Even when horror films are playful, as in much of the work of Vincent Price, they can be a way of working through one’s darker urges, as lovingly portrayed in Tim Burton’s early animated short Vincent (narrated, of course, by Price himself):
I do not like it. I do not either watch or read it.
Personally I love horror, as long as it’s actual horror-horror and not torture porn disguised as horror such as Hostel, Saw, and the like. It helps mightily when good wins in the end. I vastly prefer Stoker’s Dracula to Shelley’s Frankenstein, even if they’re both classics for just that reason. I also tend to favor a lot of pulp horror — Wellman, Seabury Quinn, the Unholy Three of Weird Tales (Howard, Lovecraft, and Smith), heck I even liked some of those trashy in all the good ways horror novels of the 80’s and 90’s until they got lost in the need to lecture the audience. I can take a trashy fun book that is shameless about being trashy fun; one where the author decides they need to tell you what an awful person you are to be reading this makes me toss it at the wall.

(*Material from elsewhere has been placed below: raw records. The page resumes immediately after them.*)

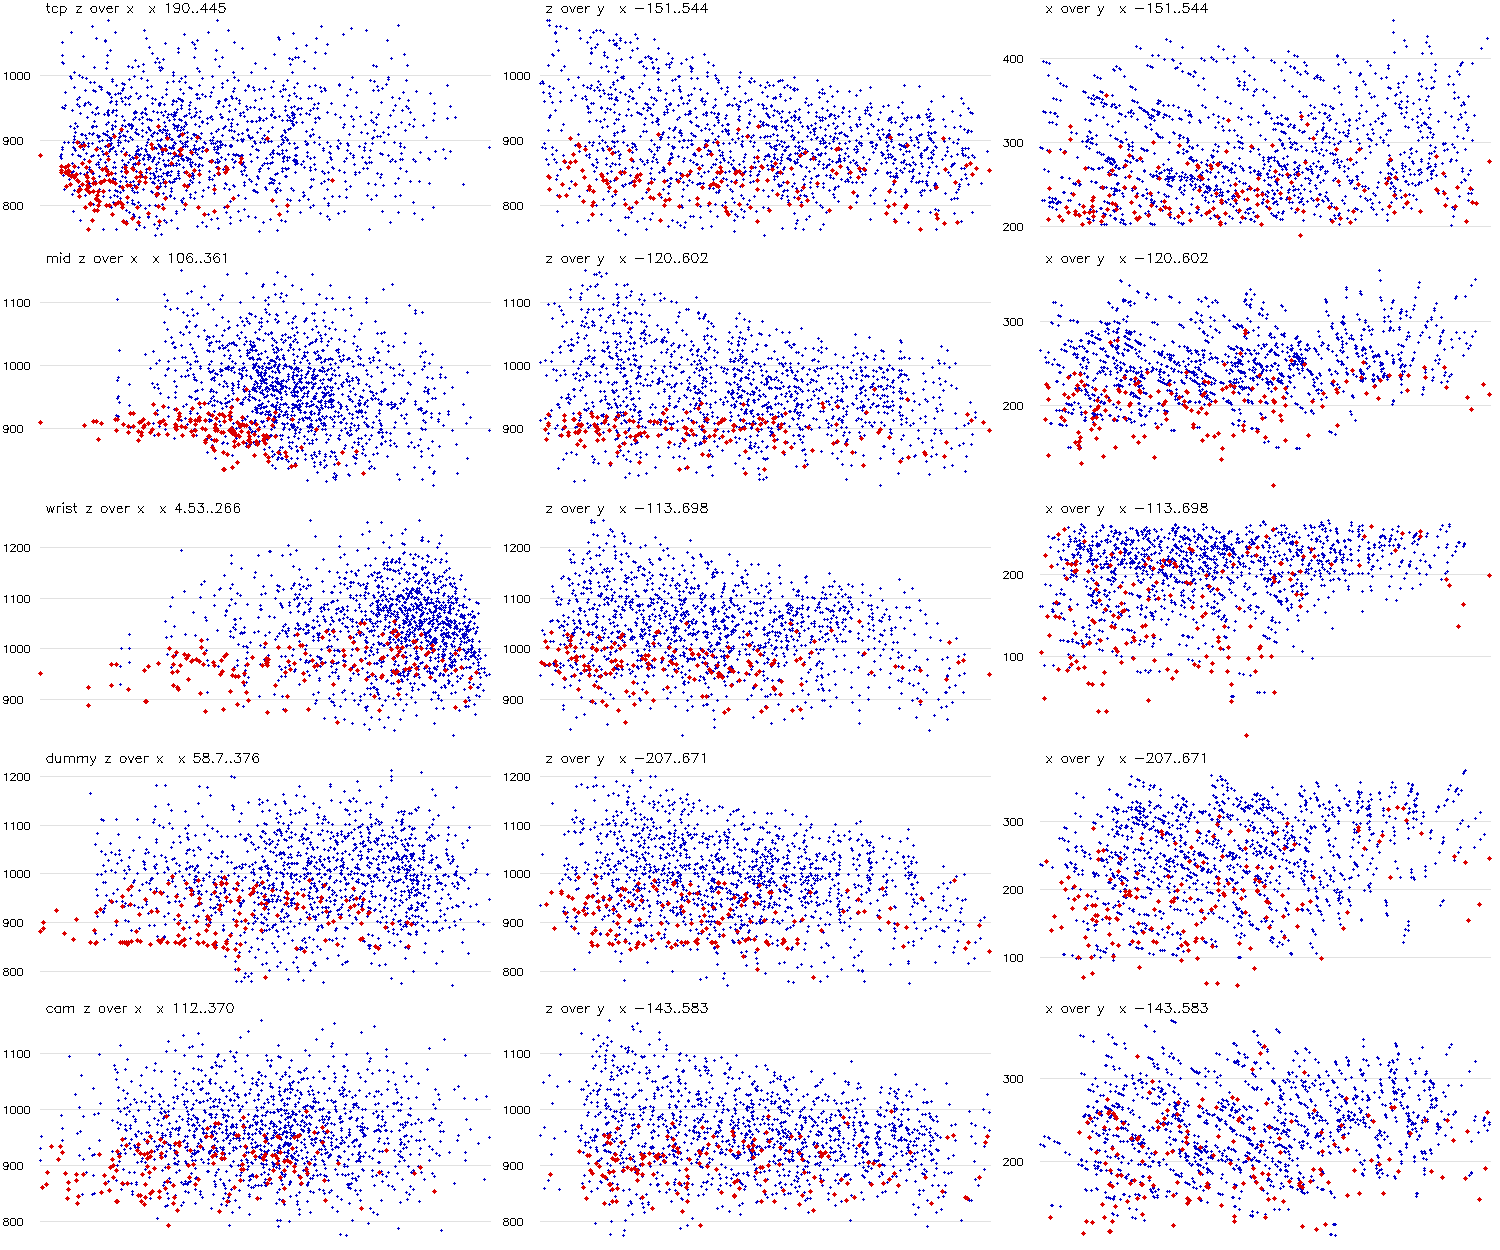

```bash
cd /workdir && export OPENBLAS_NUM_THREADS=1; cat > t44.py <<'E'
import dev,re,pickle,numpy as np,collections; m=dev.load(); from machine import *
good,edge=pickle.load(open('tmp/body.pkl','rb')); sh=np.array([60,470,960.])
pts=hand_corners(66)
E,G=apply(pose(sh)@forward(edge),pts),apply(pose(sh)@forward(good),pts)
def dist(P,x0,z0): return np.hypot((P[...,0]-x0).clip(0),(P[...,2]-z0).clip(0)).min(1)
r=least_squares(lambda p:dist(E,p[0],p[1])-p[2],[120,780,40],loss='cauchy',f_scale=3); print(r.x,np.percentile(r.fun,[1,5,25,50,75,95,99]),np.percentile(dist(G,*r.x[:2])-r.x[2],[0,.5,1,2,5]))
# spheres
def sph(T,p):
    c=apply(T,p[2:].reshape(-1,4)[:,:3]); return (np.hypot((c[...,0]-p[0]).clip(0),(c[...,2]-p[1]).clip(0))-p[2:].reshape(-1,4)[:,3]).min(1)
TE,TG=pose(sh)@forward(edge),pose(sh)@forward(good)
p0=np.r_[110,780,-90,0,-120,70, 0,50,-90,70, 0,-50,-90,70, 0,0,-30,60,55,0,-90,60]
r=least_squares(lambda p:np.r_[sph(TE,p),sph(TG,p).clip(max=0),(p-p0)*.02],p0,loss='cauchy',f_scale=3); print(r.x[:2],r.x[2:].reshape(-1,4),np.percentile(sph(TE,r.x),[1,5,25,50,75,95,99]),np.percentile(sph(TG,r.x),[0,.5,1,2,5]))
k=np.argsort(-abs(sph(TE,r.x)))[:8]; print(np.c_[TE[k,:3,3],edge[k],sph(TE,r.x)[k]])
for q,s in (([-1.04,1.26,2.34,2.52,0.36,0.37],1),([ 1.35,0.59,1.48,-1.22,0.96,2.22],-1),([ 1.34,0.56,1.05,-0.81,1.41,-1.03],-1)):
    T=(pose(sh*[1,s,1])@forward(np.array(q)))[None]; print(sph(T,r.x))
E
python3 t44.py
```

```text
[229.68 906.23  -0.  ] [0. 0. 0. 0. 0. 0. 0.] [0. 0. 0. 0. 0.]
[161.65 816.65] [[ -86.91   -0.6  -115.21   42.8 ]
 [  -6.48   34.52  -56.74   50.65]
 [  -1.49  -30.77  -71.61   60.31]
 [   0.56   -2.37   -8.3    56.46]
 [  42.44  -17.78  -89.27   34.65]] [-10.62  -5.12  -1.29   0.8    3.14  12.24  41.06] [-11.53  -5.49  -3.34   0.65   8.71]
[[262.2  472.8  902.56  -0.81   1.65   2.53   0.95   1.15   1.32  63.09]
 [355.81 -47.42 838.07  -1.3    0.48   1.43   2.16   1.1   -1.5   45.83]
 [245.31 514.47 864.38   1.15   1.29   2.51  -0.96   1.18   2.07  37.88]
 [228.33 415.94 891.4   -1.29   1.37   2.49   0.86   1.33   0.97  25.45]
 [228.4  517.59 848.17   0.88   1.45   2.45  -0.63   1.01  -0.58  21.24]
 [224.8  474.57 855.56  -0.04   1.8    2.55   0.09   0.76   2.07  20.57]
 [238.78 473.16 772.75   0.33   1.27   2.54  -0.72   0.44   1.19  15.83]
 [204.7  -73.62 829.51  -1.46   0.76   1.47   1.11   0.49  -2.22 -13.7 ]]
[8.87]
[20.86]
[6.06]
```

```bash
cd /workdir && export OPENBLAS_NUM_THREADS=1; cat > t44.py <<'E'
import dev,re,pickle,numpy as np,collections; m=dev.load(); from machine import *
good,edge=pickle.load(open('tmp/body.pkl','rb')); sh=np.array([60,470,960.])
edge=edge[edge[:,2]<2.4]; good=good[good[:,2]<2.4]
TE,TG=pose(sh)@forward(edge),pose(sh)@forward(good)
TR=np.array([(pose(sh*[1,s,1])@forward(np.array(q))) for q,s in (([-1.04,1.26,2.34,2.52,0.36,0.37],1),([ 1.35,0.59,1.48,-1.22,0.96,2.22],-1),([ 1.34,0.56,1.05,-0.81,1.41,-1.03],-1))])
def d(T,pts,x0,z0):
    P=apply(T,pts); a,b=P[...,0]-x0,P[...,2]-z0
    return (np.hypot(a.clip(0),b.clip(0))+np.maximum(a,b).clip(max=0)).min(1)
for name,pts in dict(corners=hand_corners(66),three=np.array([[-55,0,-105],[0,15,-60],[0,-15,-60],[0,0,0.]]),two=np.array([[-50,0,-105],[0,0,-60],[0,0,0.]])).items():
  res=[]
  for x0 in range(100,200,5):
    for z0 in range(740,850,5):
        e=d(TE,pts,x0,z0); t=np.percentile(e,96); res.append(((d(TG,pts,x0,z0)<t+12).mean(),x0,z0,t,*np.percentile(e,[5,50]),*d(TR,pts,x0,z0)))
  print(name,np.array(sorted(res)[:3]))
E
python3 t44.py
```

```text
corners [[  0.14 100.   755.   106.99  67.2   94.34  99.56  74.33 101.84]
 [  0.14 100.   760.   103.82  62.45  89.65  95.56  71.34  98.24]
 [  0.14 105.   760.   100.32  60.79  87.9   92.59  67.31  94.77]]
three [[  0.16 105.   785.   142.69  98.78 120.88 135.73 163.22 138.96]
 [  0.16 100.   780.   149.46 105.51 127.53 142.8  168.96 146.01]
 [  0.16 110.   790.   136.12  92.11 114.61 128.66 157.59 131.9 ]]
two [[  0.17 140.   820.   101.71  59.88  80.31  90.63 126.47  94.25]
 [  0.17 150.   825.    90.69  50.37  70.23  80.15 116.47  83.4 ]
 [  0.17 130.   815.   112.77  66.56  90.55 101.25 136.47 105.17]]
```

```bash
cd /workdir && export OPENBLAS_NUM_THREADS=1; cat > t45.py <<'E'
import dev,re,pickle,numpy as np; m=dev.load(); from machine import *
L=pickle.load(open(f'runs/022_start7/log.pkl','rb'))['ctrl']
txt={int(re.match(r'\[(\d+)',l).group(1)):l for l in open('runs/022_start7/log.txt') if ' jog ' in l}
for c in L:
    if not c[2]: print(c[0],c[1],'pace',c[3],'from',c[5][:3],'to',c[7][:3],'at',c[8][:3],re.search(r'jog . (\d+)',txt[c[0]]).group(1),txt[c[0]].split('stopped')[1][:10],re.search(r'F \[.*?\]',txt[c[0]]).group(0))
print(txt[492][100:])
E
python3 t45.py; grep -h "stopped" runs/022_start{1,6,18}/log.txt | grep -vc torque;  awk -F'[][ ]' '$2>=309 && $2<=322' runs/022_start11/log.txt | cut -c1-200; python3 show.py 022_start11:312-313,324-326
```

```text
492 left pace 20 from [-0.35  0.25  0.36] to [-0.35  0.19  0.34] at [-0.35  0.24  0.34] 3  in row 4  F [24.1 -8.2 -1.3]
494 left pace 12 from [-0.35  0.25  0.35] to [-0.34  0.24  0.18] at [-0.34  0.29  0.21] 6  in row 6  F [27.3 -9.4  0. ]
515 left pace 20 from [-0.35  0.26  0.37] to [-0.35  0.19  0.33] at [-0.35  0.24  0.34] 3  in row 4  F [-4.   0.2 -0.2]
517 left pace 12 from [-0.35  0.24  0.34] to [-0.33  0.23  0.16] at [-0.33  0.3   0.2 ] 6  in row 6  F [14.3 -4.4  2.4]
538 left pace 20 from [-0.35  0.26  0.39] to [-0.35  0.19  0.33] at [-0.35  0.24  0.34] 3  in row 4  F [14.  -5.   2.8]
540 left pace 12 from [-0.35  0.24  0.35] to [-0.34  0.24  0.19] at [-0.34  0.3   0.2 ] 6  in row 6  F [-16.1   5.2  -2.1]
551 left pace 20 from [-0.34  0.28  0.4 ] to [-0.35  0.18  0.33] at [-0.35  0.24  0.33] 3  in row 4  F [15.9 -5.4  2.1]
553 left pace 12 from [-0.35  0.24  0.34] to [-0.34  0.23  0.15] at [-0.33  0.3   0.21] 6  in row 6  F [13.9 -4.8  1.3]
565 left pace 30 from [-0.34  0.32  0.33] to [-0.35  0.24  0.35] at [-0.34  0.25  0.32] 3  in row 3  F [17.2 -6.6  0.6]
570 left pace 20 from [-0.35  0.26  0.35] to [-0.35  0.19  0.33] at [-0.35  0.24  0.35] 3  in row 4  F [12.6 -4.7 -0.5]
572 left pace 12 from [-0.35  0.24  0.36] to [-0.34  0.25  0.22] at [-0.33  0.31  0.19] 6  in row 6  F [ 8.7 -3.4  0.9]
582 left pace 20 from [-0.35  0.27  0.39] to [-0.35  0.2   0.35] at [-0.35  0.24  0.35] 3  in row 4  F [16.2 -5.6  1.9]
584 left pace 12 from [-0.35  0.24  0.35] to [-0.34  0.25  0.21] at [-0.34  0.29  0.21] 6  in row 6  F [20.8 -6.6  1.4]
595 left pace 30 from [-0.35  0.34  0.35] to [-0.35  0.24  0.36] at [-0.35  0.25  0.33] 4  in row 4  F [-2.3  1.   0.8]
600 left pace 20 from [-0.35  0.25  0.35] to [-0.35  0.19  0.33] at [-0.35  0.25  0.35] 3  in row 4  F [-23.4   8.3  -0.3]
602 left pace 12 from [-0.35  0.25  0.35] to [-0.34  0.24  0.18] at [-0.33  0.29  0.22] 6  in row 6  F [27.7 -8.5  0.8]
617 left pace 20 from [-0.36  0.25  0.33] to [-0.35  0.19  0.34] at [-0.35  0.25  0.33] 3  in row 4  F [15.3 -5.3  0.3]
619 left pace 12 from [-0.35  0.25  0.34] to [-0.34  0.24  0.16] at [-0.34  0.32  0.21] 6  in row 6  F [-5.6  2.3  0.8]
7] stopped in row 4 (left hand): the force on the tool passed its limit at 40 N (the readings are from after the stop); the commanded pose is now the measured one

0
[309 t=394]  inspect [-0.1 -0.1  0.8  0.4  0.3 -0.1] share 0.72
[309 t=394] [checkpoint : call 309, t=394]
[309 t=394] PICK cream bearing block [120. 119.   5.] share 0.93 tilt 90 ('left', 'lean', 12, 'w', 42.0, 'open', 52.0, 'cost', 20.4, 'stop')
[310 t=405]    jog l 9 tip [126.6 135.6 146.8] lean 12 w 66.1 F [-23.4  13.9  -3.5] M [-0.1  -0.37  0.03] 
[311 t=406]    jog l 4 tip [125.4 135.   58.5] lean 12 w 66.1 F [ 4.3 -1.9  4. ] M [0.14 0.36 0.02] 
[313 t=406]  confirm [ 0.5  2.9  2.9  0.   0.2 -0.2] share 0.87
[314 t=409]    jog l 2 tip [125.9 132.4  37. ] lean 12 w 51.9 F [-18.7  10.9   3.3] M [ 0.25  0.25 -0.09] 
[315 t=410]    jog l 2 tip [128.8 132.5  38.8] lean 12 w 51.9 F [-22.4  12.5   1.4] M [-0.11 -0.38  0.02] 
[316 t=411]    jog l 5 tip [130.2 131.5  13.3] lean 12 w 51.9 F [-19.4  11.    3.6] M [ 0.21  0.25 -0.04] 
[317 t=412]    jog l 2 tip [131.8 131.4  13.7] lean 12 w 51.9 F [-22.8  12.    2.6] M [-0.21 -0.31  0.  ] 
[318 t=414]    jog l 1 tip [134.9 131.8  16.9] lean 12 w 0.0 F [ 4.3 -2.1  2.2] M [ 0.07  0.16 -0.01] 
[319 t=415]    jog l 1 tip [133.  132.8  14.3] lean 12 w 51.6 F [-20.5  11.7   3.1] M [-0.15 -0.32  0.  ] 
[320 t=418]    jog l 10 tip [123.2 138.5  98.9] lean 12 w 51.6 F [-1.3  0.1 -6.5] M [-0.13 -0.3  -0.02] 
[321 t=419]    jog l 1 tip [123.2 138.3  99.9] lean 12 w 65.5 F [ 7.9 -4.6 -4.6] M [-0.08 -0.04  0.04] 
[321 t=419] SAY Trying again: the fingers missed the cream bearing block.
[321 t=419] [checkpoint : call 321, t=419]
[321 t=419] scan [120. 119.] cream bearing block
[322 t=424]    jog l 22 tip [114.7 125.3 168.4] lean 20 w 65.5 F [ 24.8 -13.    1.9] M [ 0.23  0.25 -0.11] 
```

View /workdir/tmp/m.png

I’m also a big fan of monsters and have been ever since that weekend in my childhood when I discovered Godzilla, the Universal classics, Famous Monsters of Filmland, and Marvel Comics in about three days. Especially Marvel back in the day, where you had monsters like the Thing, Hulk, etc., who were good guys (usually). Given how I was being told constantly that I was a monster for a variety of reasons which don’t bear going in to here, many related to things like ancestry and my own appearance that I couldn’t help, seeing that being monstrous didn’t mean you had to act like a monster was eye-opening.
I don’t think I’m capable of writing true horror; probably the closest I get is very dark fantasy. As Dave Freer wrote in his post earlier this week, I’m a Narnian, even if there is no Narnia. I’m not going to visit universes where evil is overwhelmingly powerful—and I’m sure as heck not going to create them.
That being said, though, looking through calls for stories on the various websites, there are a lot looking for horror, much more than almost any other genre. So I’ve been working on my dark fantasy, trying to see if I can create some that will appeal to horror fans.